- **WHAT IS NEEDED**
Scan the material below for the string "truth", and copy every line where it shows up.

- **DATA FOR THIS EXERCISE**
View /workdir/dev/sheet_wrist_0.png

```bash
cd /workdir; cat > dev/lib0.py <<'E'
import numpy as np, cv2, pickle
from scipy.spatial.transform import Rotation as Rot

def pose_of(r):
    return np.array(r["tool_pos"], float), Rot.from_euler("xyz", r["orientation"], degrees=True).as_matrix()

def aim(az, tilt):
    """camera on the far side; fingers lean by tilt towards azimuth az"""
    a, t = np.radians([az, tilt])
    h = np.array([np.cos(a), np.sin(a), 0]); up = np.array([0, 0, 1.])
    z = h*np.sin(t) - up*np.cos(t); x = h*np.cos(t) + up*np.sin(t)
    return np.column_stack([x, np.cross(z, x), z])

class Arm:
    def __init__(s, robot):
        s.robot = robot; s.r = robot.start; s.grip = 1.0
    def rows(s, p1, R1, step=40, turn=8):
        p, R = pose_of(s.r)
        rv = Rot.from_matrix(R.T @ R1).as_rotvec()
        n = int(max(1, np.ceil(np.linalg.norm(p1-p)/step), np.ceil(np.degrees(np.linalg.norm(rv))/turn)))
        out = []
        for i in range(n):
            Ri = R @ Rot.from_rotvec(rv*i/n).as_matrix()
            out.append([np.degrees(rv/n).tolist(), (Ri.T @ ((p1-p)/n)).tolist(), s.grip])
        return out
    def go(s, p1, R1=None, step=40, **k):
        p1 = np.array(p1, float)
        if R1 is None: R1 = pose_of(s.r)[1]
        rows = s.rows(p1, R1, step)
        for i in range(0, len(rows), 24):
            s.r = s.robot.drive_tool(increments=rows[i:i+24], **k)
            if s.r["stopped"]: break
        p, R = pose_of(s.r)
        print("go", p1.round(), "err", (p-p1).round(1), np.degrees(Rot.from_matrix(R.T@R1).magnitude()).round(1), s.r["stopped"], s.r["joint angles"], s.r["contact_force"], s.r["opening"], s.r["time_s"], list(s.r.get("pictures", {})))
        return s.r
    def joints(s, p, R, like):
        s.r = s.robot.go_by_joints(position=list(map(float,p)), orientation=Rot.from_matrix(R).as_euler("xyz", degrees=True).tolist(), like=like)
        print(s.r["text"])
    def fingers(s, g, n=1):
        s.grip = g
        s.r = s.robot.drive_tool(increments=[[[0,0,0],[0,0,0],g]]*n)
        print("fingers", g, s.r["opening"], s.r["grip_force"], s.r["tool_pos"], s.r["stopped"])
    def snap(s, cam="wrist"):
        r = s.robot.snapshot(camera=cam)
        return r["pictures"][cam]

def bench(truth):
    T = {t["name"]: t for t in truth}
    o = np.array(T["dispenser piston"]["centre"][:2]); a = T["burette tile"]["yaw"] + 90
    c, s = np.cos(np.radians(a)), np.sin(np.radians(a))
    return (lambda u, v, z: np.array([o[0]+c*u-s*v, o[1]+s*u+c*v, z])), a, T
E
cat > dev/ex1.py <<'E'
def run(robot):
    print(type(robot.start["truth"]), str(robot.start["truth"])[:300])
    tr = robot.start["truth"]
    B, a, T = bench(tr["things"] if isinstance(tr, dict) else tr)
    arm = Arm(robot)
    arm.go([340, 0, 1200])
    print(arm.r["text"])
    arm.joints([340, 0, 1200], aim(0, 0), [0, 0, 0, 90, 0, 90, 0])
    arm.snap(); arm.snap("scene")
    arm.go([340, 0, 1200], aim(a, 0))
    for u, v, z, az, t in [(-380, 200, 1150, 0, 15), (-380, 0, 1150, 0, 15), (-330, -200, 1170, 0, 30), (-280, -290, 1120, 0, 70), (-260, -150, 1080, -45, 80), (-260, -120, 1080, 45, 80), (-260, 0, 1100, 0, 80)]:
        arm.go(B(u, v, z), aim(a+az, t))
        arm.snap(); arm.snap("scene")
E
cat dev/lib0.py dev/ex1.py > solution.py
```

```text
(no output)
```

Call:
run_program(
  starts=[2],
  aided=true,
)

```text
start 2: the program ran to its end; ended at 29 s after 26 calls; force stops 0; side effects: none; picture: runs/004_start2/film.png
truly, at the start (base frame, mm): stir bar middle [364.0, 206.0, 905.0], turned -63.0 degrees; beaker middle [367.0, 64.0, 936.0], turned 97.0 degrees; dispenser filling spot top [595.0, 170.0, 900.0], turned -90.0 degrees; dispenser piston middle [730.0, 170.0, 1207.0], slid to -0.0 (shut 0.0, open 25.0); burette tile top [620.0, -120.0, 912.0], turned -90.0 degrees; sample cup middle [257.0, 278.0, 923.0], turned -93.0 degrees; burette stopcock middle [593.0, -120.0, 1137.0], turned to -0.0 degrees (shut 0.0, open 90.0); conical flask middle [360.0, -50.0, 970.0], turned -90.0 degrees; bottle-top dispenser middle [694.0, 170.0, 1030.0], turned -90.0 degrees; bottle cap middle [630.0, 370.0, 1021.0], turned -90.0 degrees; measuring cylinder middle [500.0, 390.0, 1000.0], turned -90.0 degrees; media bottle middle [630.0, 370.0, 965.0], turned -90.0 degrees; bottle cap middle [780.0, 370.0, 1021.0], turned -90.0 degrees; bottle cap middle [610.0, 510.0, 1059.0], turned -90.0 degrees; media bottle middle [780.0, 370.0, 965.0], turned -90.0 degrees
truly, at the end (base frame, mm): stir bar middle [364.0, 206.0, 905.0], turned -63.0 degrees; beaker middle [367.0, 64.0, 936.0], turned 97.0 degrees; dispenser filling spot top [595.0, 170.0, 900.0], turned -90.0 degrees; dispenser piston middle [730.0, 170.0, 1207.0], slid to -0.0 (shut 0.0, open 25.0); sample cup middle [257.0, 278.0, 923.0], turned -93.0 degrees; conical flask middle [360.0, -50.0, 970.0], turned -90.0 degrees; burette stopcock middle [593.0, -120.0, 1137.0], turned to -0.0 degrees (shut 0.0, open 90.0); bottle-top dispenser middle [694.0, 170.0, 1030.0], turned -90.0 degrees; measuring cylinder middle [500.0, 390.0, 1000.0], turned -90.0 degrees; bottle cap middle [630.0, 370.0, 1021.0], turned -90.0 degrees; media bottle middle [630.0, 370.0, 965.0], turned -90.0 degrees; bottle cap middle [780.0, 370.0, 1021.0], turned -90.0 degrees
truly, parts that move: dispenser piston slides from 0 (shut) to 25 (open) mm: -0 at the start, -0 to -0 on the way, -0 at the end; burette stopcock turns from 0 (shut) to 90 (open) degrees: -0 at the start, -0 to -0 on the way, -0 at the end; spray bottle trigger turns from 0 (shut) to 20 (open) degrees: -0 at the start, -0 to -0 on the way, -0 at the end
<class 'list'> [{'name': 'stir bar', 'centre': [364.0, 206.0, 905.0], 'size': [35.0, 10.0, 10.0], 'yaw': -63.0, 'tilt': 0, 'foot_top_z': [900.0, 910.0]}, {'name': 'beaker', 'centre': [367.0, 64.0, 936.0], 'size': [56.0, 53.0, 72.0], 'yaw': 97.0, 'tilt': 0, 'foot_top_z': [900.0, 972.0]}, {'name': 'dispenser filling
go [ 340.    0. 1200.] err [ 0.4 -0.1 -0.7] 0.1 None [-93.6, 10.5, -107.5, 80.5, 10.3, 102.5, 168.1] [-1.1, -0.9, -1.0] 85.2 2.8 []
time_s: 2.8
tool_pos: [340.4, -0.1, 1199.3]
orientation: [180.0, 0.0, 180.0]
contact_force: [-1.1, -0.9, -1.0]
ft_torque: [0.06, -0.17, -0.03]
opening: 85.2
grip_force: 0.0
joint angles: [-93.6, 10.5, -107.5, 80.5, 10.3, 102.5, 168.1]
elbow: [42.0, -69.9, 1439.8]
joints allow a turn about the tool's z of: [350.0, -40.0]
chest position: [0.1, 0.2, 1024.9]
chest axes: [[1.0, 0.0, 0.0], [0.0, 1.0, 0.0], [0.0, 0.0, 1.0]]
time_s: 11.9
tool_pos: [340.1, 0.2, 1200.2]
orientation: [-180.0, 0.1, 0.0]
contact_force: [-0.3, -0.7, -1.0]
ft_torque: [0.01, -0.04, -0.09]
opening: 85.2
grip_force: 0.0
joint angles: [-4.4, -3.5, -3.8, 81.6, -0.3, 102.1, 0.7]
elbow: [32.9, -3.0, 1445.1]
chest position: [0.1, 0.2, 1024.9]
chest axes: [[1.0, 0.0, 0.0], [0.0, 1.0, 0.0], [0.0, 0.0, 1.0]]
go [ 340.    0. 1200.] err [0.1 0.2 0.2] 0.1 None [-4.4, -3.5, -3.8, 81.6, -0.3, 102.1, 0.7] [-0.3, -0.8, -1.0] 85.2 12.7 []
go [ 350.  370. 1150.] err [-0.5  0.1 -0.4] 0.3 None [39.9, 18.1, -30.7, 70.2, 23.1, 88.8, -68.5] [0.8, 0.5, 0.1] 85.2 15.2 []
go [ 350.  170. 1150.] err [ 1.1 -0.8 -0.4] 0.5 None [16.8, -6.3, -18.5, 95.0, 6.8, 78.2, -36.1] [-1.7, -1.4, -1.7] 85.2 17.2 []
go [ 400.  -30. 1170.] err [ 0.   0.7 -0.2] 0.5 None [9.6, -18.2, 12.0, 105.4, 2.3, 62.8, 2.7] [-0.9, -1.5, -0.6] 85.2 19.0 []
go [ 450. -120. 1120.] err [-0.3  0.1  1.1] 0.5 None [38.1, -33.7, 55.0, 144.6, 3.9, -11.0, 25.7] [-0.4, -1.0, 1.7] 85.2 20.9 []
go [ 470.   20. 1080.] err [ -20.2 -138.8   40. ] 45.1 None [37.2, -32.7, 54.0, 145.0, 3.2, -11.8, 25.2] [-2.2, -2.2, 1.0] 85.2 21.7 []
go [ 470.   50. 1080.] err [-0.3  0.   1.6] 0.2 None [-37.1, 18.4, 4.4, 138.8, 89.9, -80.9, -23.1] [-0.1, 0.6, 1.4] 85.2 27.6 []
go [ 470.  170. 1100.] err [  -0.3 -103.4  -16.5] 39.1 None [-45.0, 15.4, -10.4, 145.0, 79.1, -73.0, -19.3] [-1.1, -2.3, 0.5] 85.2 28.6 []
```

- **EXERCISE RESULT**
def bench(truth):
    T = {t["name"]: t for t in truth}
    print(type(robot.start["truth"]), str(robot.start["truth"])[:300])
    tr = robot.start["truth"]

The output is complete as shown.